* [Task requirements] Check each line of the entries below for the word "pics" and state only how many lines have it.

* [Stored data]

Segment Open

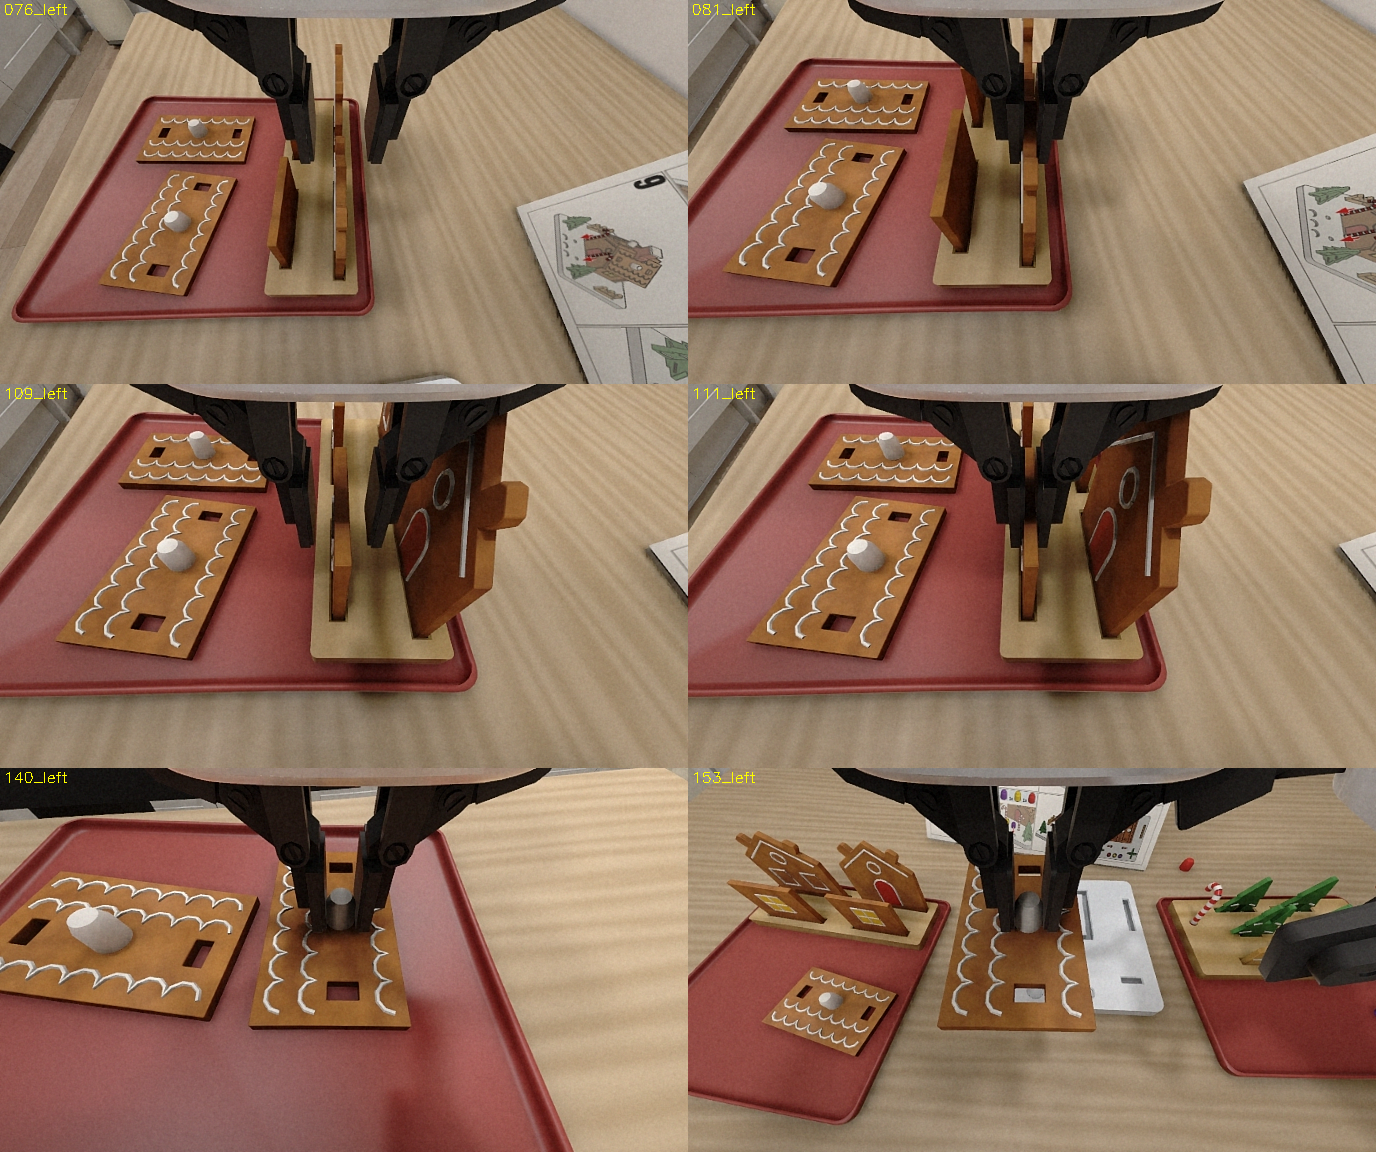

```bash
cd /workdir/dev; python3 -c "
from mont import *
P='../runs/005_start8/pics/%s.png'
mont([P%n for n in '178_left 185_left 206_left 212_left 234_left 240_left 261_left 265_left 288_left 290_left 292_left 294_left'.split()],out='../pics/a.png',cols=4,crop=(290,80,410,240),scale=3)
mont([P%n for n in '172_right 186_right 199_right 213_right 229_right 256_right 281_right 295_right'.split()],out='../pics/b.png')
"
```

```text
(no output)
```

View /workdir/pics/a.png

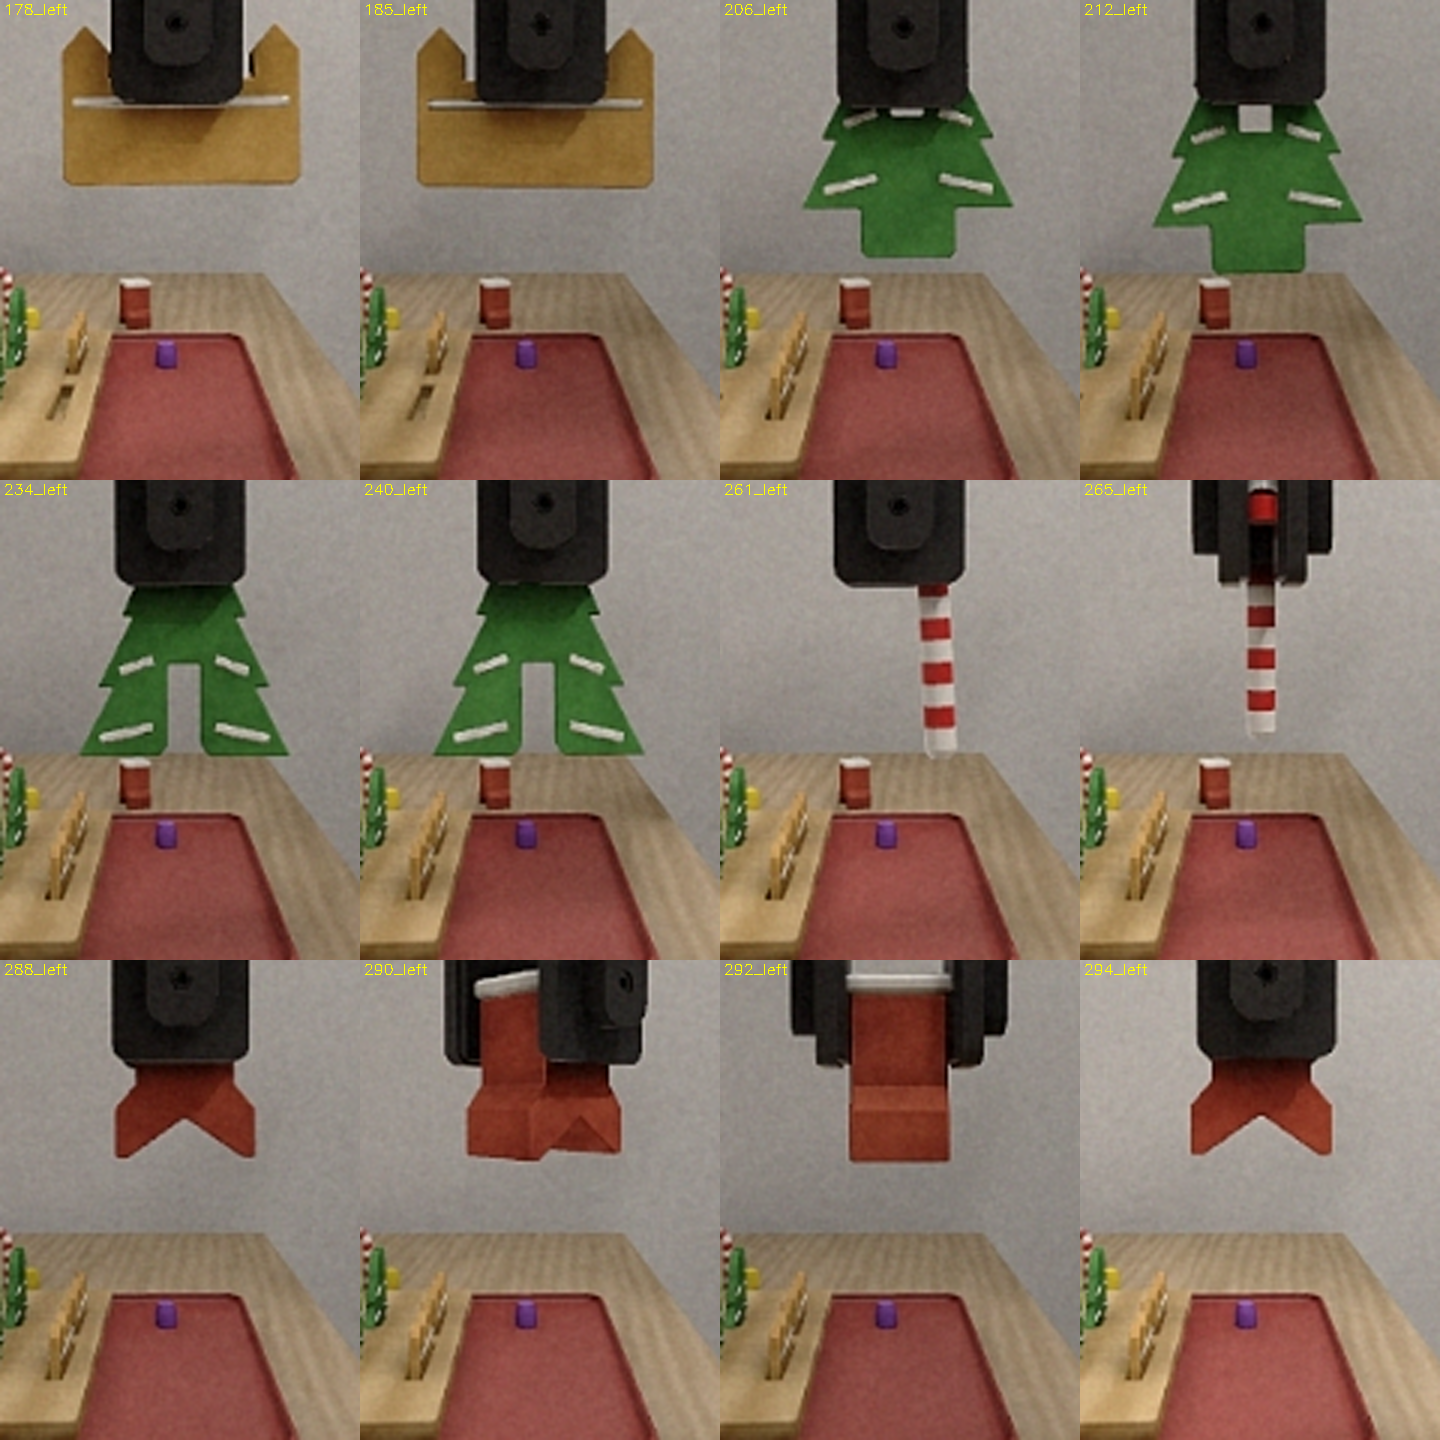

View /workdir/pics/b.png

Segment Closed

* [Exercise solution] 5